Que faire s’il existe un contrat de location ? Le décès n’y met pas automatiquement fin. Peut-on néanmoins le résilier sans pour autant risquer d’accepter l’héritage ? :  » Oui, mais attention à ne pas vous retrouver dans une impasse car si vous signez un acte de renonciation pour être certain de ne pas être considéré comme acceptant la succession, vous ne pourrez plus revenir en arrière, met en garde Carol Bohyn. Et le bailleur ne peut pas abruptement résilier le bail. Le problème ne se posera plus pour les baux conclus à dater du 1er septembre 2019 car le nouveau régime prévoit que le bail prend automatiquement fin deux mois après le décès. Si le logement n’a pas été libéré dans les deux mois, le propriétaire peut demander au tribunal de nommer un curateur. « 

Irrévocabilité

Les héritiers ont le devoir de fournir une déclaration de succession dans les quatre du mois du décès, après quoi le fisc calcule les droits de succession. Mais cette déclaration ne signifie-t-elle pas acceptation ?  » Non, répond le notaire Carol Bohyn. Il s’agit de remplir une obligation fiscale et non un acte lié à l’héritage. Il est bien sûr préférable de signifier sa renonciation à l’héritage dans les quatre mois du décès de sorte de ne pas avoir à fournir de déclaration de succession. « 

En ce qui concerne les droits de succession, il est important de noter que si vous acceptez un héritage sous réserve d’inventaire, vous n’aurez pas à payer les dettes mais vous serez toujours redevable des droits de succession.  » Ce serait par exemple le cas si le défunt avait vendu un bien et que le produit de cette vente n’apparaissait plus dans ses avoirs : le fisc peut présumer fictivement que la somme fait bien partie des avoirs du défunt et les héritiers – y compris ceux qui ont accepté l’héritage sous réserve d’inventaire – doivent payer des droits de succession sur cette somme.  » Il n’y a bien entendu pas de droits à payer si on a renoncé à la succession.

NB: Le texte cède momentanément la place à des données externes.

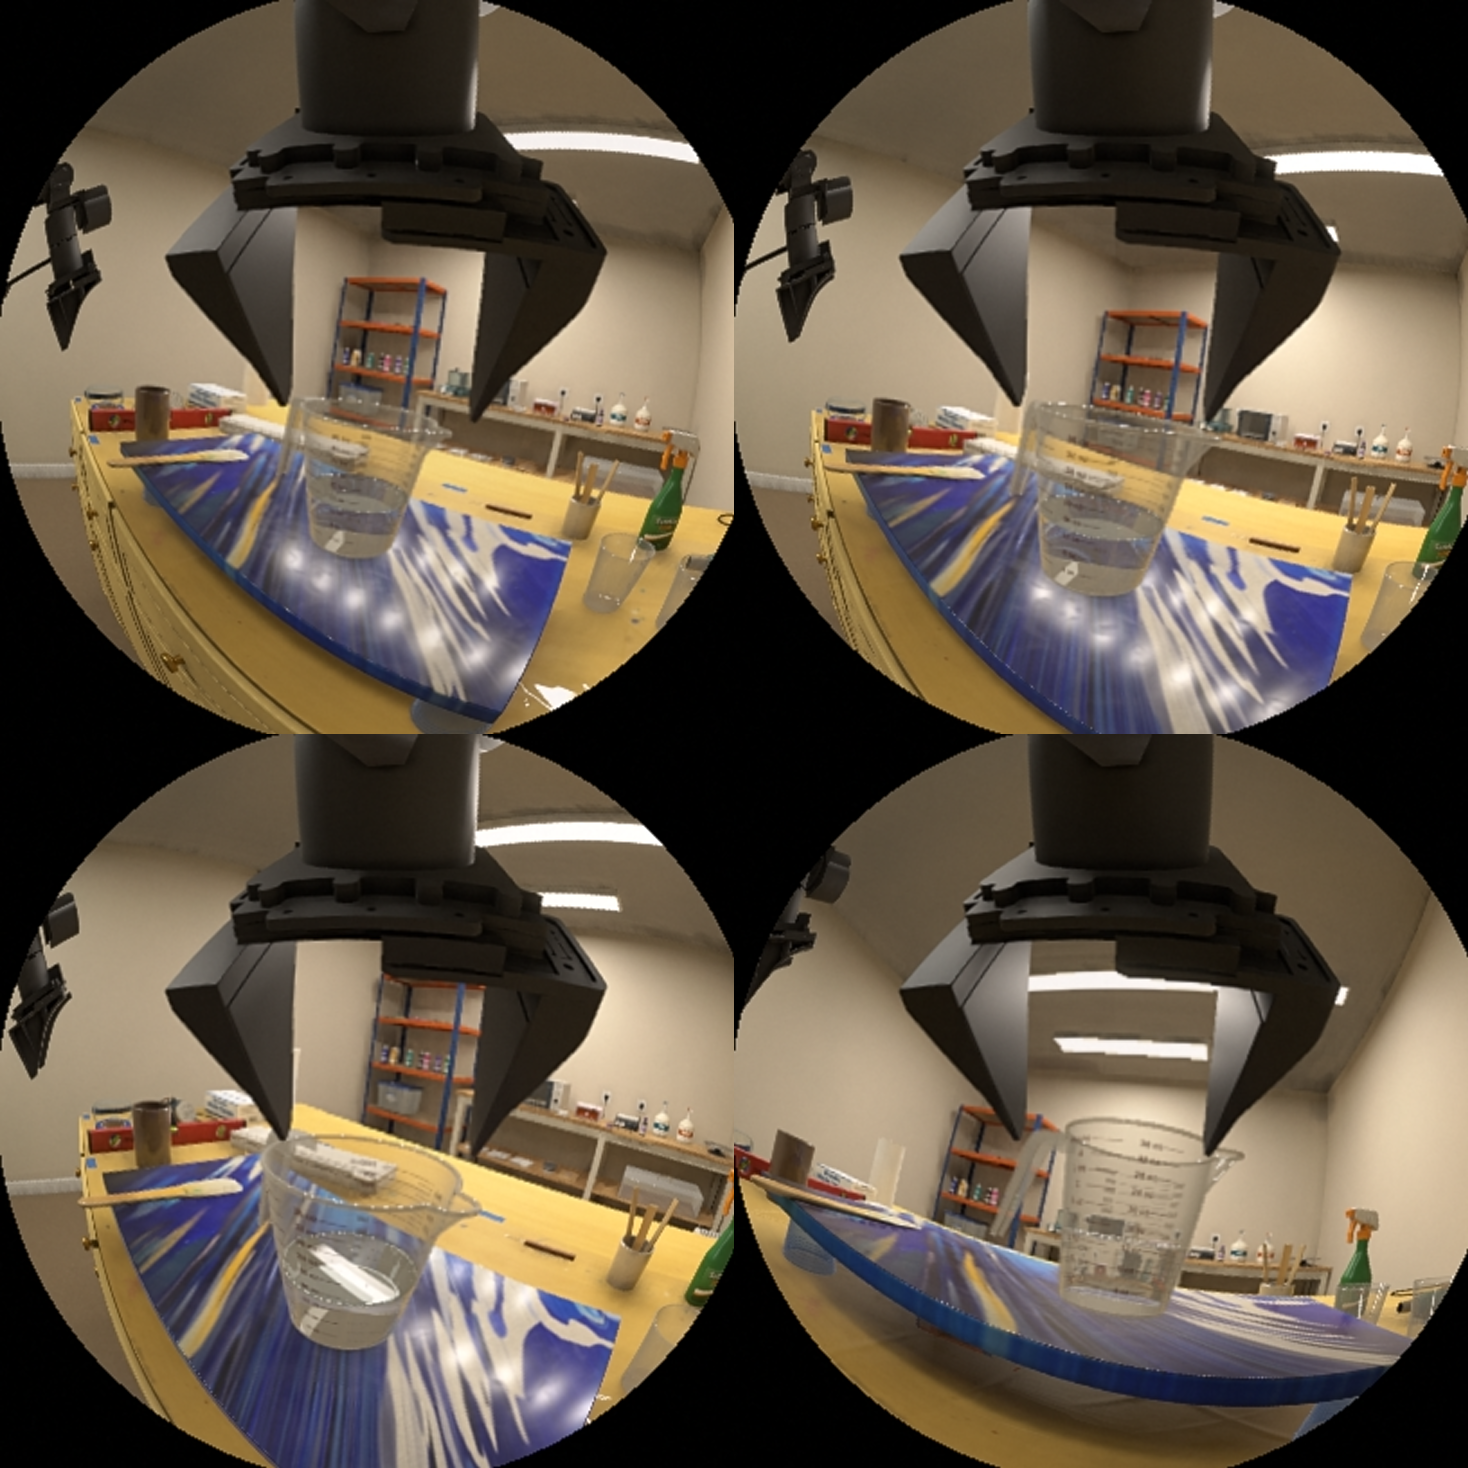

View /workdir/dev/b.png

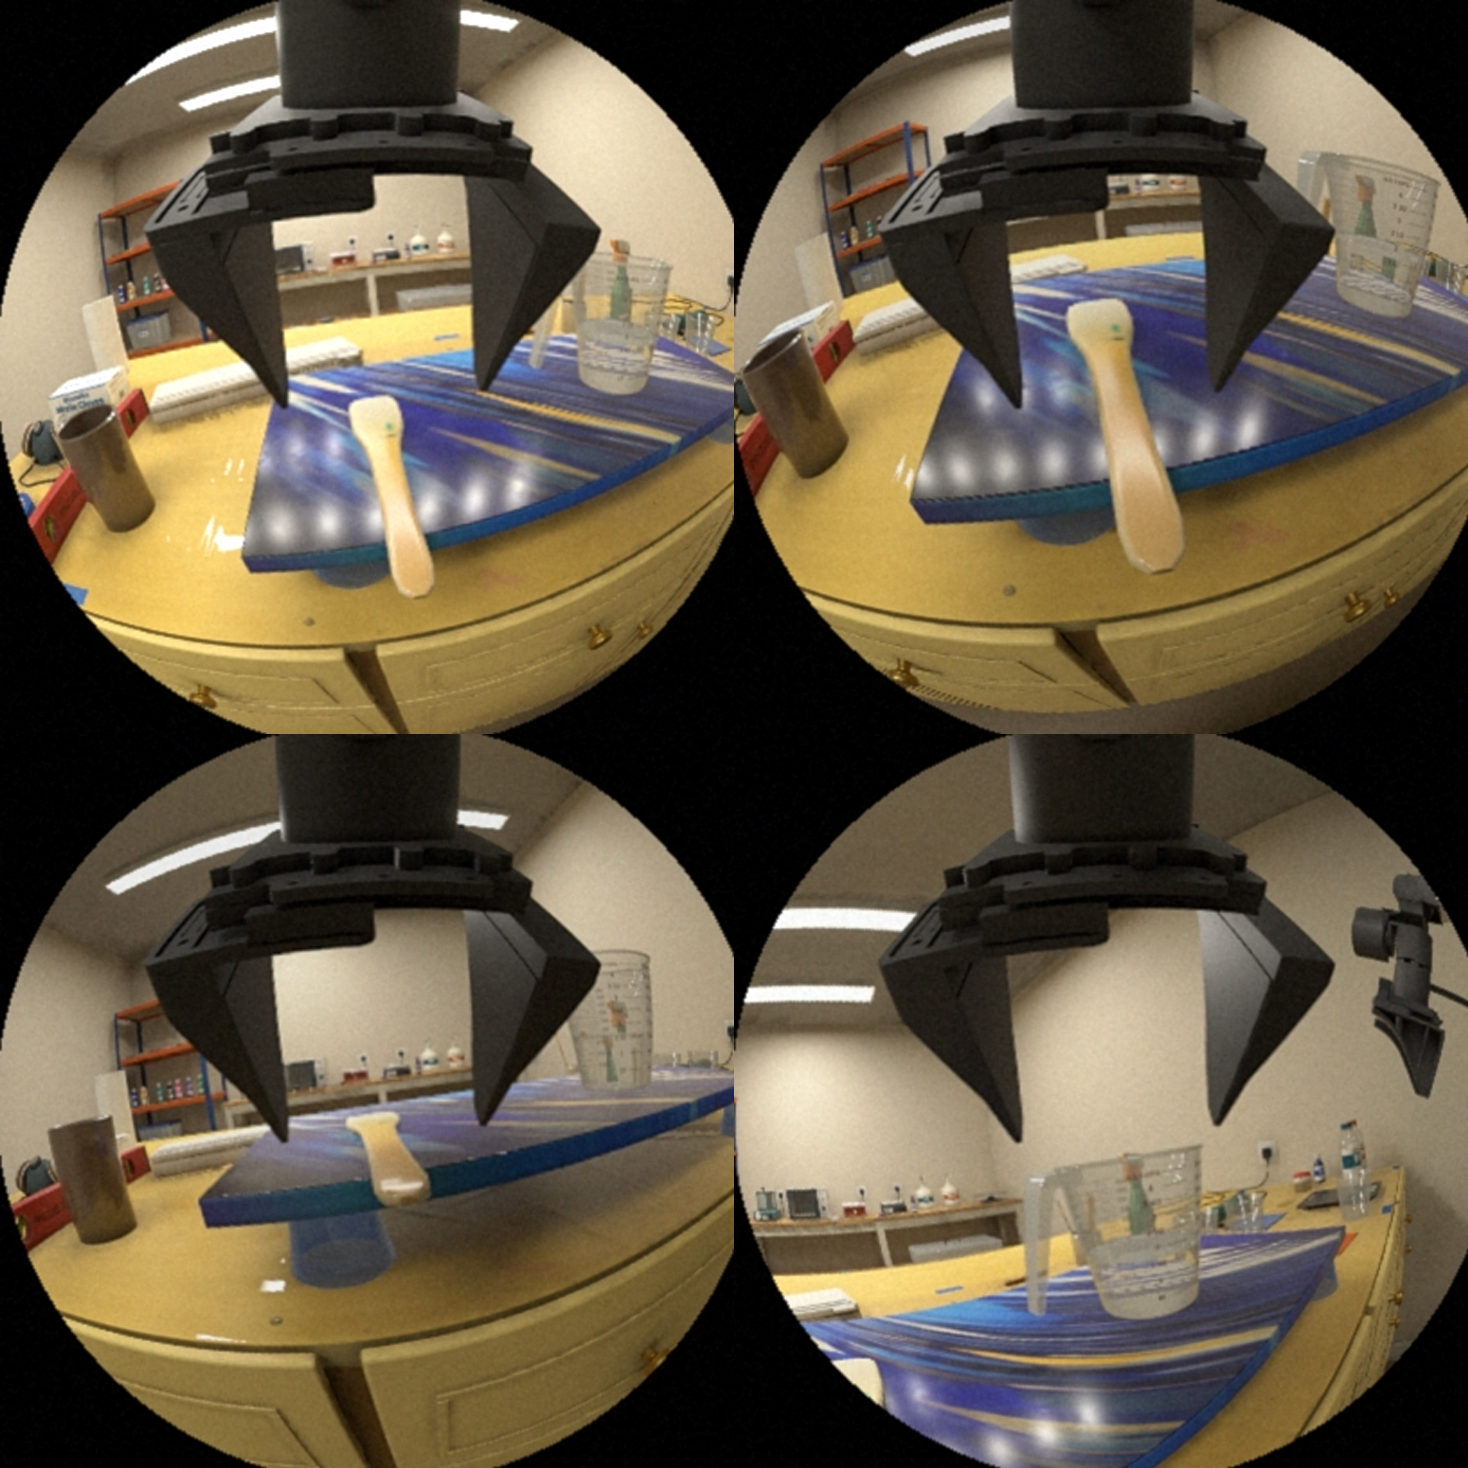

Le notaire conseille la vigilance :  » Si vous avez le moindre doute, interrogez toujours votre notaire. Car une fois que vous avez posé un acte qui peut être considéré comme une acceptation, il est irrévocable. Pour éviter le mécanisme d’acceptation tacite, vous pouvez également demander au tribunal l’autorisation de retirer de la succession des biens qui pourraient être irrémédiablement abîmés ou dont la préservation entraînerait des frais excessifs. « 

Accepter ? Refuser ? Inventorier ?

L’héritier dispose d’un délai de 30 ans (!) pour accepter ou refuser l’héritage. Soit il l’accepte purement et simplement.

Soit il y renonce, s’il a la certitude que le défunt avait plus de dettes que d’avoirs. Il suffit alors de faire établir un acte notarié dans ce sens, acte en principe gratuit.

Lorsqu’il ne sait pas précisément de quoi se compose l’héritage, l’héritier peut l’accepter sous réserve d’inventaire. Il revient au notaire de dresser un inventaire des avoirs et des dettes de sorte que l’héritier puisse s’engager en connaissance de cause. Dans ce cas, l’héritier ne devra plus payer les dettes éventuelles.